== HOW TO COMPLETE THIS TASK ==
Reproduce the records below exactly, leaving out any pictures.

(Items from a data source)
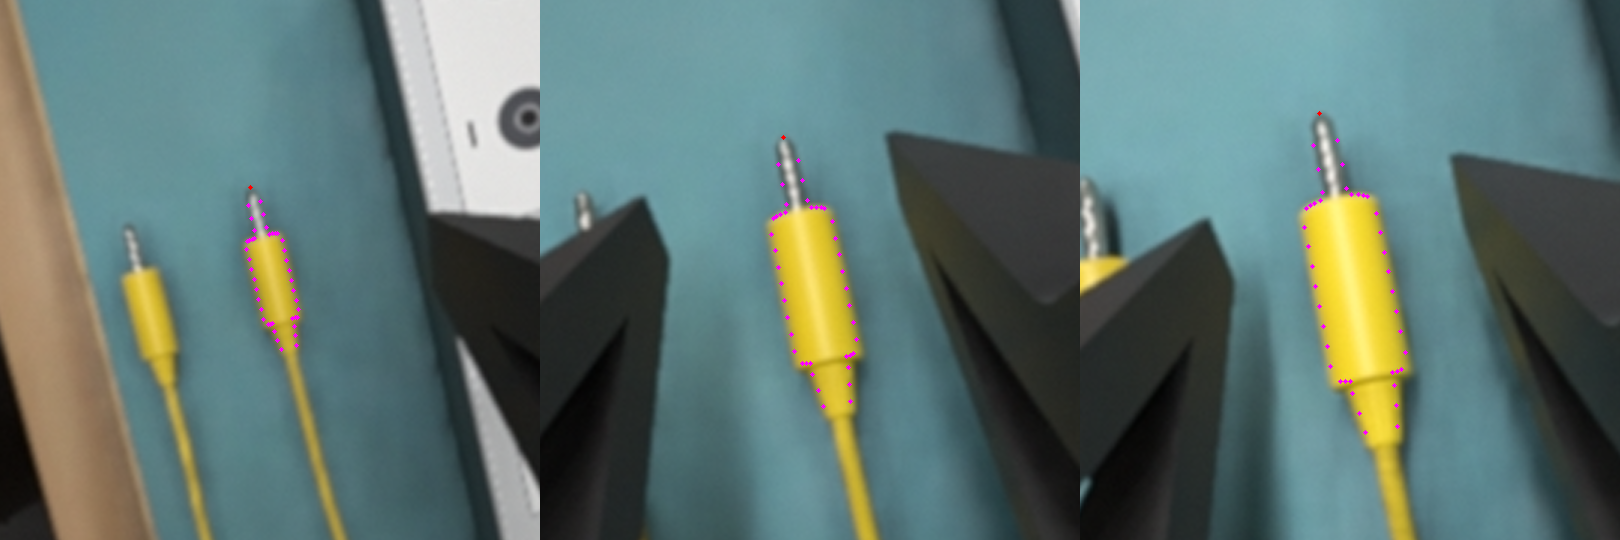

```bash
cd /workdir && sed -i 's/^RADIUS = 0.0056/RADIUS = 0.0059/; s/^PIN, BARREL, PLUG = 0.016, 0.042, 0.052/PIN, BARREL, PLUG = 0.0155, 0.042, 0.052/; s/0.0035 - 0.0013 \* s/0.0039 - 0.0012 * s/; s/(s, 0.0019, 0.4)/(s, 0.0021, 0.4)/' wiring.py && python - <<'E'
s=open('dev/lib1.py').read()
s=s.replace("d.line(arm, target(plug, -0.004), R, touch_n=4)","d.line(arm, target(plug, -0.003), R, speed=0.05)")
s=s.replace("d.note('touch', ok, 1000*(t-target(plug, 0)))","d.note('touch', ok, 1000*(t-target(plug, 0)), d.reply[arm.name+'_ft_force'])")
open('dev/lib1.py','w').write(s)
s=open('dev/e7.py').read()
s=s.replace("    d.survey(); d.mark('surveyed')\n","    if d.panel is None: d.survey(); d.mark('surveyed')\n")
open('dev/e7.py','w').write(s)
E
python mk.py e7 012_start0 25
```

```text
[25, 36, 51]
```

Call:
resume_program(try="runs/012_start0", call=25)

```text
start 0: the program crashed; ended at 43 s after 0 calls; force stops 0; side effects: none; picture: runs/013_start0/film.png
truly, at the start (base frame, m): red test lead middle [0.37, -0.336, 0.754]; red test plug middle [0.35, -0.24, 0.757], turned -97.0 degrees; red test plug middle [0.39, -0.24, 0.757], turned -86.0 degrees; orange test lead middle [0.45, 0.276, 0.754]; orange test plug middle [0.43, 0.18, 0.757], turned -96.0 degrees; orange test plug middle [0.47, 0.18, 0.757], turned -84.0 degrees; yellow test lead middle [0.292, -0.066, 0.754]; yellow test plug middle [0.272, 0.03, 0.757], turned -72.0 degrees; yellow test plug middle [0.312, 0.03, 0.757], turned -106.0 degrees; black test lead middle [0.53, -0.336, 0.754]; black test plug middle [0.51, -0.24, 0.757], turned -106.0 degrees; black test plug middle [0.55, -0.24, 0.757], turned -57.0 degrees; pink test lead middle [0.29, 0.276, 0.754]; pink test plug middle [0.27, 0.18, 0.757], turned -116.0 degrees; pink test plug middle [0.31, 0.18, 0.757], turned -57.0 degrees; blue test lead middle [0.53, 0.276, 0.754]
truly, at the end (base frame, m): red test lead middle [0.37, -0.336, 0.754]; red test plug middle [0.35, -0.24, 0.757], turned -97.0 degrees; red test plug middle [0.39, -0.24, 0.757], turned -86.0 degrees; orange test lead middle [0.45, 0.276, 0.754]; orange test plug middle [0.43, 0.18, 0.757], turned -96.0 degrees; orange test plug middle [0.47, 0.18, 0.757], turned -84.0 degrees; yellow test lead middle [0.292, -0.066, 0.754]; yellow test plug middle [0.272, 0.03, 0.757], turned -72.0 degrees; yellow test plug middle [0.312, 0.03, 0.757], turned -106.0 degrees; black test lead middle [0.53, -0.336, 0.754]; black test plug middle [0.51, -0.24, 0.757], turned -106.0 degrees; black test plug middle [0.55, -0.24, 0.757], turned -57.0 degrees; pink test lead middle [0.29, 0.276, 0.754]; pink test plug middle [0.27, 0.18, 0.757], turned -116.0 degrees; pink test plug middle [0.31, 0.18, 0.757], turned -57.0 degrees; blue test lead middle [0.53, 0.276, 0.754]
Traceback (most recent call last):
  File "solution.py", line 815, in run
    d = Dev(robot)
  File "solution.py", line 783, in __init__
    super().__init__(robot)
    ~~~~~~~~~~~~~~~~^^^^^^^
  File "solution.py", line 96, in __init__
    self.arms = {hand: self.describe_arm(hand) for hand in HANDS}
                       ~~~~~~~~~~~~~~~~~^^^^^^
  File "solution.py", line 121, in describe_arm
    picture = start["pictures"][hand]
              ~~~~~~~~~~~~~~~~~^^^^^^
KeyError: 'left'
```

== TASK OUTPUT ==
```bash
cd /workdir && sed -i 's/^RADIUS = 0.0056/RADIUS = 0.0059/; s/^PIN, BARREL, PLUG = 0.016, 0.042, 0.052/PIN, BARREL, PLUG = 0.0155, 0.042, 0.052/; s/0.0035 - 0.0013 \* s/0.0039 - 0.0012 * s/; s/(s, 0.0019, 0.4)/(s, 0.0021, 0.4)/' wiring.py && python - <<'E'
s=open('dev/lib1.py').read()
s=s.replace("d.line(arm, target(plug, -0.004), R, touch_n=4)","d.line(arm, target(plug, -0.003), R, speed=0.05)")
s=s.replace("d.note('touch', ok, 1000*(t-target(plug, 0)))","d.note('touch', ok, 1000*(t-target(plug, 0)), d.reply[arm.name+'_ft_force'])")
open('dev/lib1.py','w').write(s)
s=open('dev/e7.py').read()
s=s.replace("    d.survey(); d.mark('surveyed')\n","    if d.panel is None: d.survey(); d.mark('surveyed')\n")
open('dev/e7.py','w').write(s)
E
python mk.py e7 012_start0 25
```

```text
[25, 36, 51]
```

Call:
resume_program(try="runs/012_start0", call=25)

```text
start 0: the program crashed; ended at 43 s after 0 calls; force stops 0; side effects: none; picture: runs/013_start0/film.png
truly, at the start (base frame, m): red test lead middle [0.37, -0.336, 0.754]; red test plug middle [0.35, -0.24, 0.757], turned -97.0 degrees; red test plug middle [0.39, -0.24, 0.757], turned -86.0 degrees; orange test lead middle [0.45, 0.276, 0.754]; orange test plug middle [0.43, 0.18, 0.757], turned -96.0 degrees; orange test plug middle [0.47, 0.18, 0.757], turned -84.0 degrees; yellow test lead middle [0.292, -0.066, 0.754]; yellow test plug middle [0.272, 0.03, 0.757], turned -72.0 degrees; yellow test plug middle [0.312, 0.03, 0.757], turned -106.0 degrees; black test lead middle [0.53, -0.336, 0.754]; black test plug middle [0.51, -0.24, 0.757], turned -106.0 degrees; black test plug middle [0.55, -0.24, 0.757], turned -57.0 degrees; pink test lead middle [0.29, 0.276, 0.754]; pink test plug middle [0.27, 0.18, 0.757], turned -116.0 degrees; pink test plug middle [0.31, 0.18, 0.757], turned -57.0 degrees; blue test lead middle [0.53, 0.276, 0.754]
truly, at the end (base frame, m): red test lead middle [0.37, -0.336, 0.754]; red test plug middle [0.35, -0.24, 0.757], turned -97.0 degrees; red test plug middle [0.39, -0.24, 0.757], turned -86.0 degrees; orange test lead middle [0.45, 0.276, 0.754]; orange test plug middle [0.43, 0.18, 0.757], turned -96.0 degrees; orange test plug middle [0.47, 0.18, 0.757], turned -84.0 degrees; yellow test lead middle [0.292, -0.066, 0.754]; yellow test plug middle [0.272, 0.03, 0.757], turned -72.0 degrees; yellow test plug middle [0.312, 0.03, 0.757], turned -106.0 degrees; black test lead middle [0.53, -0.336, 0.754]; black test plug middle [0.51, -0.24, 0.757], turned -106.0 degrees; black test plug middle [0.55, -0.24, 0.757], turned -57.0 degrees; pink test lead middle [0.29, 0.276, 0.754]; pink test plug middle [0.27, 0.18, 0.757], turned -116.0 degrees; pink test plug middle [0.31, 0.18, 0.757], turned -57.0 degrees; blue test lead middle [0.53, 0.276, 0.754]
Traceback (most recent call last):
  File "solution.py", line 815, in run
    d = Dev(robot)
  File "solution.py", line 783, in __init__
    super().__init__(robot)
    ~~~~~~~~~~~~~~~~^^^^^^^
  File "solution.py", line 96, in __init__
    self.arms = {hand: self.describe_arm(hand) for hand in HANDS}
                       ~~~~~~~~~~~~~~~~~^^^^^^
  File "solution.py", line 121, in describe_arm
    picture = start["pictures"][hand]
              ~~~~~~~~~~~~~~~~~^^^^^^
KeyError: 'left'
```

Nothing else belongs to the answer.